My DD is almost 2 yrs. In September I am going back to work full time and DH is taking over as a SAHD. I still bf on demand, plus anytime I want to get her to sleep. She demands it very often just for comfort or snack (3+ times a day on top of feeding to sleep)

DH has looked after her on his own for full days before and generally the lack of bf isn't an issue. If I'm not available she doesn't ask for milk. So I didn't have any plans to stop bf just because of the impending change in our working roles. I had intended to go for natural term breast feeding.

DH (and me to some extent) is concerned though because sometimes (such as the last couple of days) she shows a massive preference for me. She won't accept cuddles from him, cries for me if I'm out of sight and he can't do anything to comfort her. It stresses him out and makes him worry about how he'll cope as a SAHD.

He has suggested that perhaps I should stop bf her now so that he can strengthen his bond with her and he can offer her exactly the same as I could if I was with her during the day. (I would like to point out that dh has been very supportive and pro-breast feeding right from the start)

So, should I stop? Would it help the two of them establish their new stay at home relationship?

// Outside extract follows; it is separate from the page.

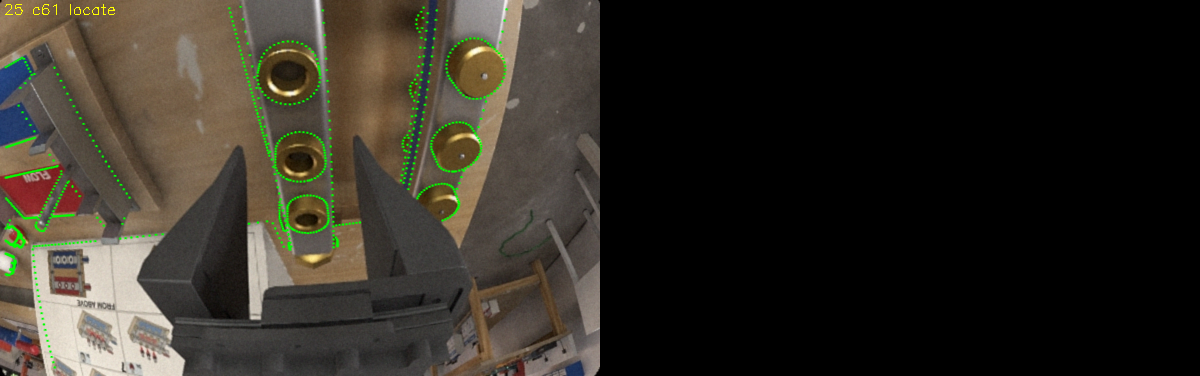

How do you go about weaning a very milk orientated and demanding 2yr old? And how the heck am I ever going to get her to sleep???

Thanks if you read all that.

OP posts:
slushy · 31/07/2010 19:15

I would not stop children naturally seem to favor SAHP for bedtimes and falling or cuddles and WP for playing. I stopped bf my ds over a year and half ago and he still favors me for the above things.

Once your partner is home I think he will find she will naturally start to go to him more.

WoTmania · 31/07/2010 20:21

I found my DSs got very 'clingy' (I hate the term but can't think of a better one) around the 2yr mark. DS1 was only BF til just over a year and DS2 is still BF at 3. DD has yet to reach that age but I'm expecting her to be the same. However, as soon as DH gets home it's all about him. So I would echo Sluchy's point about WOHP being for playing.
So, in short, I reckon it's just 'one of the phases'

Maybe it would be worth trying to speak to some other SAHDs of BF children if you can find them?